CacheKVStore specification

A CacheKVStore is cache wrapper for a KVStore. It extends the operations of the KVStore to work with a write-back cache, allowing for reduced I/O operations and more efficient disposing of changes (e.g. after processing a failed transaction).

The core goals the CacheKVStore seeks to solve are:

  • Buffer all writes to the parent store, so they can be dropped if they need to be reverted
  • Allow iteration over contiguous spans of keys
  • Act as a cache, improving access time for reads that have already been done (by replacing tree access with hashtable access, avoiding disk I/O)
    • Note: We actually fail to achieve this for iteration right now
    • Note: Need to consider this getting too large and dropping some cached reads
  • Make subsequent reads account for prior buffered writes
  • Write all buffered changes to the parent store

We should revisit these goals with time (for instance it's unclear that all disk writes need to be buffered to the end of the block), but this is the current status.

Types and Structs

type Store struct {
	mtx           sync.Mutex
	cache         map[string]*cValue
	deleted       map[string]struct{}
	unsortedCache map[string]struct{}
	sortedCache   *dbm.MemDB // always ascending sorted
	parent        types.KVStore
}

The Store struct wraps the underlying KVStore (parent) with additional data structures for implementing the cache. Mutex is used as IAVL trees (the KVStore in application) are not safe for concurrent use.

cache

The main mapping of key-value pairs stored in cache.
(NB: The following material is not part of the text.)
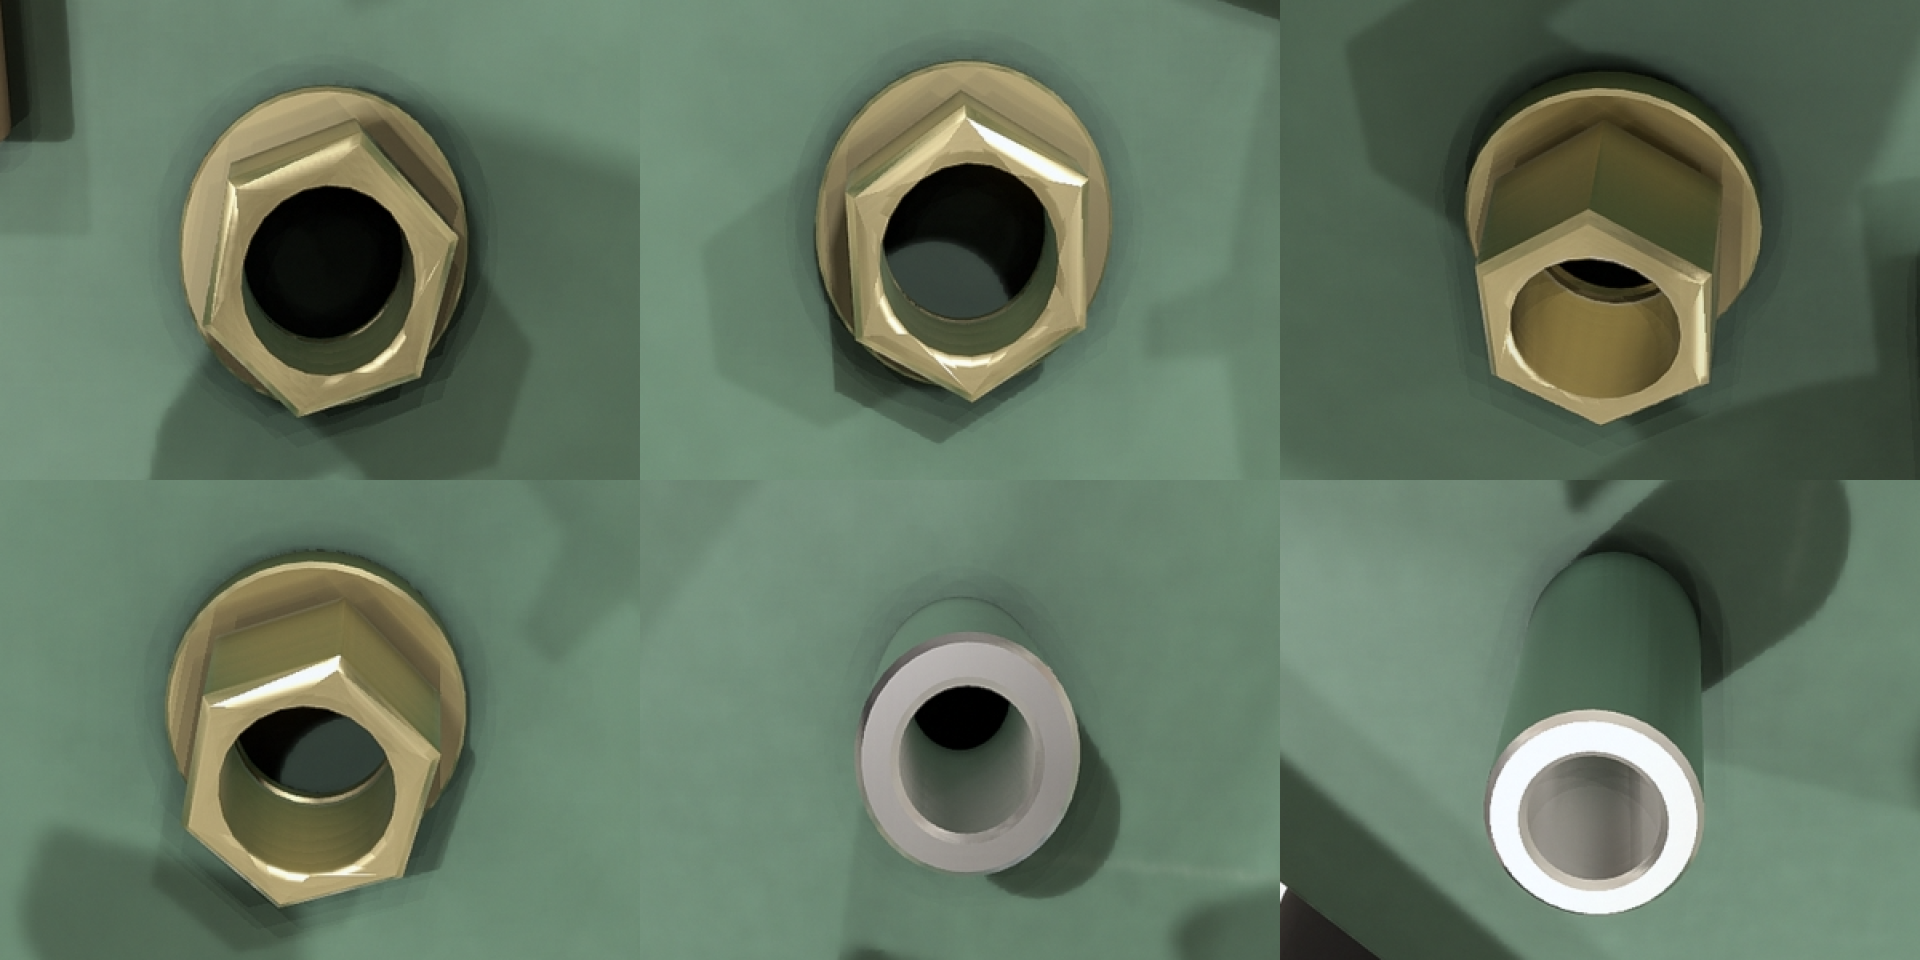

This map contains both keys that are cached from read operations as well as ‘dirty’ keys which map to a value that is potentially different than what is in the underlying KVStore.

Values that are mapped to in cache are wrapped in a cValue struct, which contains the value and a boolean flag (dirty) representing whether the value has been written since the last write-back to parent.

type cValue struct {
	value []byte
	dirty bool
}
deleted

Key-value pairs that are to be deleted from parent are stored in the deleted map. Keys are mapped to an empty struct to implement a set.

unsortedCache

Similar to deleted, this is a set of keys that are dirty and will need to be updated in the parent KVStore upon a write. Keys are mapped to an empty struct to implement a set.

sortedCache

A database that will be populated by the keys in unsortedCache during iteration over the cache. The keys are always held in sorted order.

CRUD Operations and Writing

The Set, Get, and Delete functions all call setCacheValue(), which is the only entry point to mutating cache (besides Write(), which clears it).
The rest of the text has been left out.